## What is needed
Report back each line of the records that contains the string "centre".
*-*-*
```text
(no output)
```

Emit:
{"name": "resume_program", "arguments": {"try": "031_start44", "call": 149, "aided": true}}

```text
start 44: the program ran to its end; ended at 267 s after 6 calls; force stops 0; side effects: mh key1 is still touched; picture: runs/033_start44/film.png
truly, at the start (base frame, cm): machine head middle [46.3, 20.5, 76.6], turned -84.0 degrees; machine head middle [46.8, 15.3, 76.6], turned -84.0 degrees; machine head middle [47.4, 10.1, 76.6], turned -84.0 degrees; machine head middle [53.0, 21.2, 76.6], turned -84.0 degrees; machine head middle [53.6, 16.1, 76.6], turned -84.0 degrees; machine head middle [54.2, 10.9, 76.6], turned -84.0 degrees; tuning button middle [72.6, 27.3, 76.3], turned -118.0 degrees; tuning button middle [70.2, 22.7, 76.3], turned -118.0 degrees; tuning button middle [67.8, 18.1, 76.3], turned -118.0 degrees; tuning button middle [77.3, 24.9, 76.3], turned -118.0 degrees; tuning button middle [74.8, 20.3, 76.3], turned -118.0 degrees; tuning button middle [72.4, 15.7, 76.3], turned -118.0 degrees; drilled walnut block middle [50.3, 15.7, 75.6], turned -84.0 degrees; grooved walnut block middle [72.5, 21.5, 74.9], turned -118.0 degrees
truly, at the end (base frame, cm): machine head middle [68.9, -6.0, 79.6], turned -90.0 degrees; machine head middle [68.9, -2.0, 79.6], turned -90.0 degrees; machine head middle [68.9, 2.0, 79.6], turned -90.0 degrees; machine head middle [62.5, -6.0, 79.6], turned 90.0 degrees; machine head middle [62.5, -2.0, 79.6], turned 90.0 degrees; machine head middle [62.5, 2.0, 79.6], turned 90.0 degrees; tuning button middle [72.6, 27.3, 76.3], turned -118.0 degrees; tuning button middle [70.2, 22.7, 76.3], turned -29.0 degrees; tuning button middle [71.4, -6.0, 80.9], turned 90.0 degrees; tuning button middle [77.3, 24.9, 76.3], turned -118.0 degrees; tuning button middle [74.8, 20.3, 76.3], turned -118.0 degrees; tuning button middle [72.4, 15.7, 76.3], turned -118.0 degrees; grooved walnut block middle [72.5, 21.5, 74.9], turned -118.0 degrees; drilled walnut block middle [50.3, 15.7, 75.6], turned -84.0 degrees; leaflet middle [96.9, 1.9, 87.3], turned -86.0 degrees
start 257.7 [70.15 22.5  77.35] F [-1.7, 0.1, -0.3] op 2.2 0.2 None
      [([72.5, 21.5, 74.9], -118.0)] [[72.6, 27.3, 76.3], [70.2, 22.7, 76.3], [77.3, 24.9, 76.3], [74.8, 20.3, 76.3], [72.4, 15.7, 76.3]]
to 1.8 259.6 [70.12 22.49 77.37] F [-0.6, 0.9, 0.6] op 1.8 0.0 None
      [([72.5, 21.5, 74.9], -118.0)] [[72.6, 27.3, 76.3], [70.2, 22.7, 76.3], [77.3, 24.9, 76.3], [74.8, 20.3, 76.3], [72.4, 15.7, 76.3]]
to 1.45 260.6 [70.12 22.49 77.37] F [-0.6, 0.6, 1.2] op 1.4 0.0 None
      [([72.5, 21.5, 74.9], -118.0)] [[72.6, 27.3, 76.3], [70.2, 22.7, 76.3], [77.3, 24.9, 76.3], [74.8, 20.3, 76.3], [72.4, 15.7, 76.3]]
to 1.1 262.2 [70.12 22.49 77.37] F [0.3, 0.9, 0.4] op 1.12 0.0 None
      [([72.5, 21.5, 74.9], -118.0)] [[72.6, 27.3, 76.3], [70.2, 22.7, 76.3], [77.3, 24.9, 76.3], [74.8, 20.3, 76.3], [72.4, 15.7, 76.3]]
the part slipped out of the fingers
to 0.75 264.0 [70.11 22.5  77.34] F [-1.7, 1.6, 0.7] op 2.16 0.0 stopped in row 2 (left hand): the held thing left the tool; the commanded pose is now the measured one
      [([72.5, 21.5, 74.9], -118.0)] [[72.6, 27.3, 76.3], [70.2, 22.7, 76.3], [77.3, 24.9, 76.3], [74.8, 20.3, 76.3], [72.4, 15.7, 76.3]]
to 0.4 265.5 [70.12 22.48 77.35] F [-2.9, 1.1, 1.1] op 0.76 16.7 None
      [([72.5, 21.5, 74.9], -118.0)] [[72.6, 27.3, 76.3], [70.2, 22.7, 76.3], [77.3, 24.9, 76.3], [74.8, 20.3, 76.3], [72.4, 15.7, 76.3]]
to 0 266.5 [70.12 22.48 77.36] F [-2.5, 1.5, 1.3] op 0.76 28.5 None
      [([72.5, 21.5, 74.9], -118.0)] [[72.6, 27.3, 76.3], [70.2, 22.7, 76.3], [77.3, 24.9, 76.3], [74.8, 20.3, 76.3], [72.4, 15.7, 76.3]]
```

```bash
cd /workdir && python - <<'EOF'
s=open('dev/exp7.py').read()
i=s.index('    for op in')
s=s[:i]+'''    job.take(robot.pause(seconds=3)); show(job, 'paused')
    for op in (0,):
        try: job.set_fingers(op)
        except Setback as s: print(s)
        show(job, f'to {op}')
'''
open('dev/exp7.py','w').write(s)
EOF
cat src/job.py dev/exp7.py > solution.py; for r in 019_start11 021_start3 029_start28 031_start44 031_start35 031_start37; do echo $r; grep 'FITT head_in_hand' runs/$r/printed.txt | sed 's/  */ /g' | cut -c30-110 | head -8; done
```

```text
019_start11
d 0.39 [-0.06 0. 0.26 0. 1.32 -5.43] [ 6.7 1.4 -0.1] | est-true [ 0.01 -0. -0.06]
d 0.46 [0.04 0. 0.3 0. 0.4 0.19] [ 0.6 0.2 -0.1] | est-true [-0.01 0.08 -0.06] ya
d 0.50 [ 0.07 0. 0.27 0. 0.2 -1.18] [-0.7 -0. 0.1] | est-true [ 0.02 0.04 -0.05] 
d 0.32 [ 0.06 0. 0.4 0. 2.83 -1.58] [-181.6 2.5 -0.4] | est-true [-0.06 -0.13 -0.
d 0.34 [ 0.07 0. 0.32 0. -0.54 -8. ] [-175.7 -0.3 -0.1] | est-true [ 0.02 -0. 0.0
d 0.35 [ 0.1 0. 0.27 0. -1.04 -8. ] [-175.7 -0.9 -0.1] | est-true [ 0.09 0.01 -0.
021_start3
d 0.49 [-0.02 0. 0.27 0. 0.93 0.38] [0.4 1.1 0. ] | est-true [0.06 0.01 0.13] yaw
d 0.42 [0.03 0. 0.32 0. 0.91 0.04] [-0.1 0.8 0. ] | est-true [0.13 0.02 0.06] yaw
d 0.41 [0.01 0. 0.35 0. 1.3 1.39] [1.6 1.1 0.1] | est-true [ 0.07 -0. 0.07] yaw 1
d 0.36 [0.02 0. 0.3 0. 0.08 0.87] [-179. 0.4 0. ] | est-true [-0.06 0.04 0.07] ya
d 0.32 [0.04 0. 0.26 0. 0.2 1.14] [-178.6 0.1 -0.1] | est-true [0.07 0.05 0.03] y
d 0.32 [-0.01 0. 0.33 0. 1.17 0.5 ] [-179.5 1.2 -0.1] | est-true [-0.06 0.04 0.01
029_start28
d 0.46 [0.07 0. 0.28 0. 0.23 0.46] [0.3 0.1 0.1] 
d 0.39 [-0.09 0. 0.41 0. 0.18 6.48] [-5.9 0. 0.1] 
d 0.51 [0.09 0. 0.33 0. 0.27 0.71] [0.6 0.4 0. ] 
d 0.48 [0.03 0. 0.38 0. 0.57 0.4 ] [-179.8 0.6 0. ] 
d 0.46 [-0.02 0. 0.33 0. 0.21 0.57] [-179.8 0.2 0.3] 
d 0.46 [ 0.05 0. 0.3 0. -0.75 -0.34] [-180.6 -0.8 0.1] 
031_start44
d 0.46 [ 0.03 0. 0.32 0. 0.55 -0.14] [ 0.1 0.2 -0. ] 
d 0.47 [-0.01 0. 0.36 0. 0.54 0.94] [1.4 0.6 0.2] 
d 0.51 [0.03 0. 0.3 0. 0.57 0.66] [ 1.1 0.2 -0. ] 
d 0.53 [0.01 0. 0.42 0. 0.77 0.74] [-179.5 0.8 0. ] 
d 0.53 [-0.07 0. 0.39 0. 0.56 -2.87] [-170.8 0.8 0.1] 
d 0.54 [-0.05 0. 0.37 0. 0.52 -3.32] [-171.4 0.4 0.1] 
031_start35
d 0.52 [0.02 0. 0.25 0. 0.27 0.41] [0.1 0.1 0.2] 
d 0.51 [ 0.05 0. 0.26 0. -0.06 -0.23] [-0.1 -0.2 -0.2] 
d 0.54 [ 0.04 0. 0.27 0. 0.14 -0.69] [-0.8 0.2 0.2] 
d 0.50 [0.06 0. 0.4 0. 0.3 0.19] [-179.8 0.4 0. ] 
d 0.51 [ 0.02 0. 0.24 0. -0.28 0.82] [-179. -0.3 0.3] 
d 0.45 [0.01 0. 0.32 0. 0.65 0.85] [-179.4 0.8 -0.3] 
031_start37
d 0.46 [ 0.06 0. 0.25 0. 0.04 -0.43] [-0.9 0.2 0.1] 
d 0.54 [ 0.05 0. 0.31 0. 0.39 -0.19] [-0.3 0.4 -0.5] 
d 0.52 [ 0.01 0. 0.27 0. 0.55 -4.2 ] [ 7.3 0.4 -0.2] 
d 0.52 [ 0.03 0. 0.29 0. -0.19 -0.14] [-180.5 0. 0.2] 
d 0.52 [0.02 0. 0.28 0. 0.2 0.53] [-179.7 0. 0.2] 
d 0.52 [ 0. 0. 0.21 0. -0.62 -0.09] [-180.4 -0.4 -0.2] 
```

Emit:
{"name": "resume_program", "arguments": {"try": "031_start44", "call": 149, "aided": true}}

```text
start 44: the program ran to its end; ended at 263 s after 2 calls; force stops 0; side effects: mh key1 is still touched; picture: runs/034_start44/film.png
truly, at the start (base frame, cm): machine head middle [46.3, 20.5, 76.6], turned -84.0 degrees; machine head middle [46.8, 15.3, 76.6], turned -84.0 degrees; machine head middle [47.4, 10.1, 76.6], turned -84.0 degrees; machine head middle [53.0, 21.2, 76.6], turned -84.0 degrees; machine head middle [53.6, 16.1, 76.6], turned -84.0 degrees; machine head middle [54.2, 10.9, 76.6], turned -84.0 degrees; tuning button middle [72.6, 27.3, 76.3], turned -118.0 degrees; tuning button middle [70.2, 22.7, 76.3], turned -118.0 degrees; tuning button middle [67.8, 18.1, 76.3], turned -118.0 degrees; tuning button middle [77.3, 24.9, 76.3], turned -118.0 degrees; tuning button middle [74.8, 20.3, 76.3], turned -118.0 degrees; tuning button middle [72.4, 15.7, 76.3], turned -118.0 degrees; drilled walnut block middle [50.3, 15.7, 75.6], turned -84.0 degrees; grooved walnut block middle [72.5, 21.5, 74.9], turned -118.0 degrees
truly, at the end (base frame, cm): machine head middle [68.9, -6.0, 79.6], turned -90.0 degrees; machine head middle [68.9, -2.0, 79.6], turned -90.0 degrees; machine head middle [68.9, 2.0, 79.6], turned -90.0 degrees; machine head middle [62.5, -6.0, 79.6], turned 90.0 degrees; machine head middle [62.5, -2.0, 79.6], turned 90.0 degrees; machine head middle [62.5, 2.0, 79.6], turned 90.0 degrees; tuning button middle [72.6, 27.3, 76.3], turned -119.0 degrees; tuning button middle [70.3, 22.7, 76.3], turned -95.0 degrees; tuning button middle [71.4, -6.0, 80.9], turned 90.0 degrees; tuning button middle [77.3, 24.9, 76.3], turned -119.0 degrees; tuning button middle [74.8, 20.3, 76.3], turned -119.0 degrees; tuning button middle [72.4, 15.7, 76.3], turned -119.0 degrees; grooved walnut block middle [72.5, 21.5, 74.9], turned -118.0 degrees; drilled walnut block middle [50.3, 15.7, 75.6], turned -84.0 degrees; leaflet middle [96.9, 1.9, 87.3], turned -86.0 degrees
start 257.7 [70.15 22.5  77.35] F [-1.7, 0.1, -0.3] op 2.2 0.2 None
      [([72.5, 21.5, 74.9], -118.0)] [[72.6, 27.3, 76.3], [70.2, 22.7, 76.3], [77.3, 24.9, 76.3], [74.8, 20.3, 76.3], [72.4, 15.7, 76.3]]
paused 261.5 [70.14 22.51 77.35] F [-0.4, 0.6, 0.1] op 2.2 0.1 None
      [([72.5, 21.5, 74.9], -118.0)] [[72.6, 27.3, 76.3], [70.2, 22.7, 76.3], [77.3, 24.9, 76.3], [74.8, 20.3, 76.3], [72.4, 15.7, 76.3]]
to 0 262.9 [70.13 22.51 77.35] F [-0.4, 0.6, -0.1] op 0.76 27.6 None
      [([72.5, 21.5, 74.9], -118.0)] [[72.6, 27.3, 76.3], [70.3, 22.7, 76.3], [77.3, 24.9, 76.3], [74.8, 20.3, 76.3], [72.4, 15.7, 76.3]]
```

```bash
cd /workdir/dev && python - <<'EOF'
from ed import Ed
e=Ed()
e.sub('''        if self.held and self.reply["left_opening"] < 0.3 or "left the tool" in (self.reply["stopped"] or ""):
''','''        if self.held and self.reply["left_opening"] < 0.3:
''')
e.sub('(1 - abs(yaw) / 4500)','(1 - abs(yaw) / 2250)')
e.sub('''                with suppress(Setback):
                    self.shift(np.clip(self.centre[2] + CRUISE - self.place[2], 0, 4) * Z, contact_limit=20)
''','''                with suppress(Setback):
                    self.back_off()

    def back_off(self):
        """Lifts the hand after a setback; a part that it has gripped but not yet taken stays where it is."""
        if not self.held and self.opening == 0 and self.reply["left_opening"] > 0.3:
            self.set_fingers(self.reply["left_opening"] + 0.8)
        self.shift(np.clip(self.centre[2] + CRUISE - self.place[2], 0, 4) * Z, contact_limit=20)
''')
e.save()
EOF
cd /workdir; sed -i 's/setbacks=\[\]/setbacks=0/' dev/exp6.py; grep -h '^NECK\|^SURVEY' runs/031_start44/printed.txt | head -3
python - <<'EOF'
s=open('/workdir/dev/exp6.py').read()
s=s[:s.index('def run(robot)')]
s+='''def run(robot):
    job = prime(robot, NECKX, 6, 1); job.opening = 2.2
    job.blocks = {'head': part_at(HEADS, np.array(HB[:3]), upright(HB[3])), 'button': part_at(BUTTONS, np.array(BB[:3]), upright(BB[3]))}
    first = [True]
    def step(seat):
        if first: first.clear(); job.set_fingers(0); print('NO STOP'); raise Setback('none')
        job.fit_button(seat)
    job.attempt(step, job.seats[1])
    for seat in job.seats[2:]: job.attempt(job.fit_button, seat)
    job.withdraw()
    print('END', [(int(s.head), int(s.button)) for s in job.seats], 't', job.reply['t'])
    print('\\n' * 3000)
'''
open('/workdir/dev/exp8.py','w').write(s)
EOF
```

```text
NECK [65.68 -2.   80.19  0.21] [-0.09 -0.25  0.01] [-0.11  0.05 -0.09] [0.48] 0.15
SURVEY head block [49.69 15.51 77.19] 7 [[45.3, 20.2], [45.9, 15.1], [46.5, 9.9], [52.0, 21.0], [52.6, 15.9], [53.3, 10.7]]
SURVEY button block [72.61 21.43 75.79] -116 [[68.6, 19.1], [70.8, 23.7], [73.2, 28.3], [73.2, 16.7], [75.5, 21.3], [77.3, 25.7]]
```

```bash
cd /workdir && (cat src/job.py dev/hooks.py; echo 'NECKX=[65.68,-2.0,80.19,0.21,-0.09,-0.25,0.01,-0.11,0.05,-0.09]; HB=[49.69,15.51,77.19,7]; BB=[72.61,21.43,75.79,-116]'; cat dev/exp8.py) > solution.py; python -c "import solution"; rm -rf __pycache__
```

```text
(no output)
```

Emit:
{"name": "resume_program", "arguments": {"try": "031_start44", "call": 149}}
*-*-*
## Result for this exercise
                    self.shift(np.clip(self.centre[2] + CRUISE - self.place[2], 0, 4) * Z, contact_limit=20)
        self.shift(np.clip(self.centre[2] + CRUISE - self.place[2], 0, 4) * Z, contact_limit=20)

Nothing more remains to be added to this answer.